Wait, why is one of my device slowly moving away from me…? OMG, that’s the thief!

For the next 24 hours or so, watching where my iPhone stayed for a few hours, I would get to know the thief as a real person, who does normal people things — despite being a professional criminal.

Note: iPhones on iOS 15 and later still track location even when out of batteries, as long as they are near other iOS devices — such as the billions of iPhones in the big world out there.

The location meandered from SFO towards South SF (new jurisdiction police notified), and then up the freeway exiting in SOMA. It stopped at street parking on 4th next to the Metreon around 10:30 PM for about 2 hours.

We traced it down to the 4 cars parked there, and left a note on the car with the Penn license plate and the solid black tinted windows (even the front windows were 100% tinted, when it should be only 30% in California). We left a note with my number on it, hoping that the thief might be a good person. But, alas, he never called me back. :-(

Shortly after we left, Find My showed my iPhone moving again. (Maybe it was that suspicious looking party who saw me put the note on their car, who dared not approach us, oddly, thief avoiding confrontation with the victim.)

According to Find My, the thief went right back to SFO T3 to grab more luggage to steal. They were there for a few hours, and SFO police were notified again. It was there until around 5 AM, when I fell asleep.

When I woke up at 9 AM, Find My showed that it was at Planet Fitness in Daly City. I suppose the thief is someone who works out. It was there until 11:15 AM, when it started to move again. It drove right by the Colma Police Station. And then, it went dark.

The last location it sent was 1:43 AM, back at SFO, but it’s the wrong terminal — it’s at International — likely on a int’l flight that just departed.

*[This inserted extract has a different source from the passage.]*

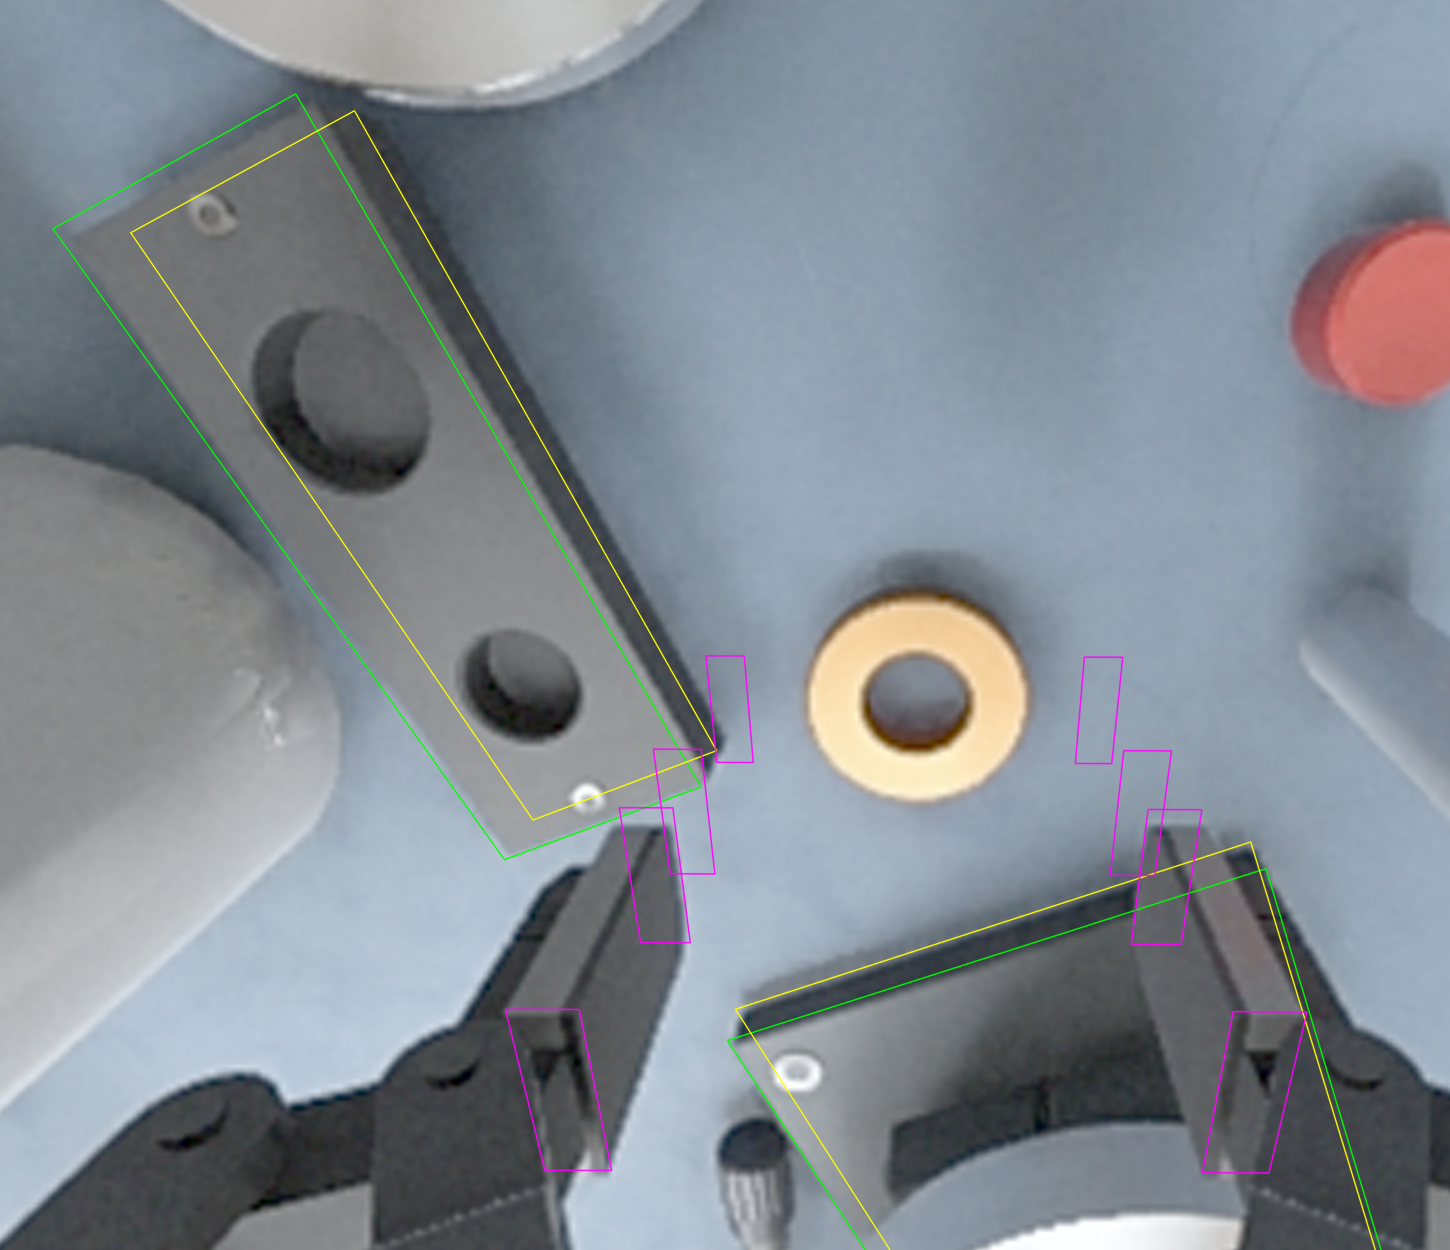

Of course, this is the heart sinking element — like when Rose in Titanic threw her emerald iPhone down into the ocean — I’d not be seeing it again. Activation Locked iPhones reported as stolen can’t be used in the US. So I supposed it was exchanged and sold to the international black market of offline iPhones.

Lost. Forever. RIP.

And there you have it, a day in the life of a professional luggage thief. Saturday night: steal luggage from SFO T2. Drive through town. Watch a 10:30pm movie at the Metreon. Drive back to SFO, but let’s try T3 this time to steal more luggage. Go to gym in Daly City around 9 AM. Drive past a police station. Sell the iPhone and get paid, to retain status as a pro luggage thief (not like those amateurs!).

Total driving time: about 1 hour in no traffic. Google Maps route here.

In conclusion, can we say that the pandemic is over — at least for the luggage criminals of the travel industry? I unwittingly became one of the first victims of the re-start of luggage theft at the carousel. I wonder what they did for most of the pandemic, and I just wish they could do something more productive as a capital-gaining career. Obviously the thief is a normal dude who does normal dude things, other than stealing people’s luggage. I am saddened that luggage theft remains their preferred or more lucrative market.

Next time: I hope that the SFO police is able to have their cameras working at a usable resolution, so that when given the Find My location and timestamps, they could at least pull up footage. I was dismayed also that SFO International could not do better to check the serial numbers on stolen iPhones, and would just allow the thief to check in a bunch of stolen iPhones in luggage.

The engineer-entrepreneur part of me wants to start yet another new company, this time upgrading the police security cameras with better retrieval UI and basic ML/computer vision capabilities — so that when given just a few coordinates, they could identify the similarities. However, the defeatist in me wonders if, maybe they just don’t even care about solving crimes where I guess no one died. Meanwhile, the artist in me is dealing with this trauma via the odd habit of graffiti-ing designer items I own with equations (so that the next thief who decides to steal my stuff at least learns something from me) — and will be making the new luggage I get something that will really stand out, the next time it gets grabbed.

Alexis Bittar leather purse decked out with useful equations — Spherical Harmonics

Many thanks to the lovely patron at the SFMOMA Joan Brown member lounge event on Thursday evening, for inspiring me to write this article.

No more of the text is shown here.